CHILI Project: Benchmarking Early Magma Oceans on Earth and Venus
PlanetaryScienceComments
Hypothetically, if we saw a similar mechanism on a smaller scale, like in lunar magma oceans, we might find that the timing of the crustal formation is less about the volume of volatiles and more about the specific thermal conductivity of the early crust.
This kind of precision in modeling is actually useful for the folks building the next generation of landers. Knowing the likely composition of the early crust helps in picking the right drilling sites to find actual evidence of this history.
We saw similar projections during the last major planetary evolution overhaul, but those models underestimated the cooling rate of the mantle by nearly a million years. I wonder if the CHILI benchmarks accounted for the same mantle viscosity discrepancies.
mantle viscosity wasn't the primary driver there; it was the radiative cooling efficiency.
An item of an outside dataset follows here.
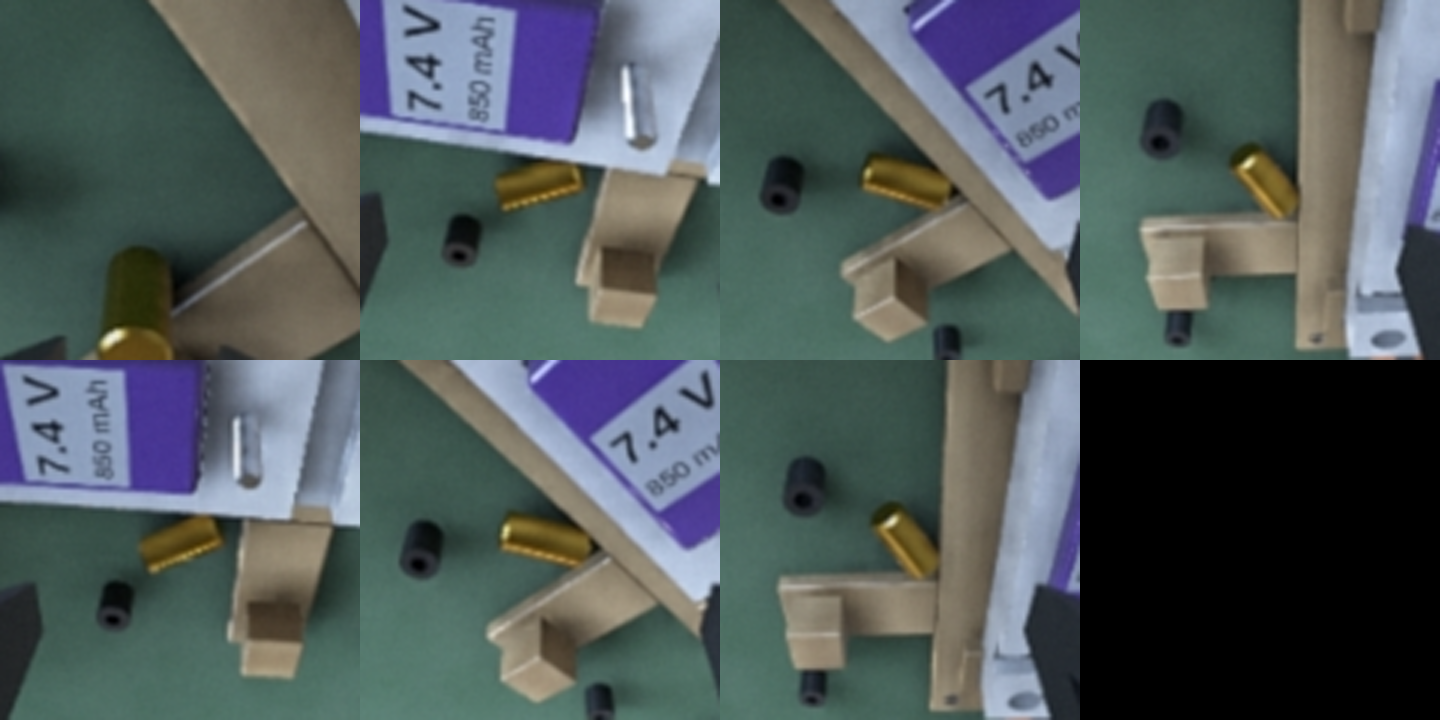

This needs to be read alongside the recent data on Venusian sulfur isotopes. If the volatile partitioning is as sensitive as the post suggests, the isotopic ratios might invalidate the 50 million year window.
The degassing rates during that extended liquid phase would be massive... especially considering how water and CO2 behave in a silicate melt... it could have fundamentally altered the initial oxidation state of the atmosphere!
If the oxidation state was altered as you suggest, did the paper specify whether the degassing was primarily through episodic overturning or a steady-state leak?
It is encouraging that the CHILI project is benchmarking multiple codes. Standardizing these simulations reduces the noise and helps the community move toward a consensus on planetary birth.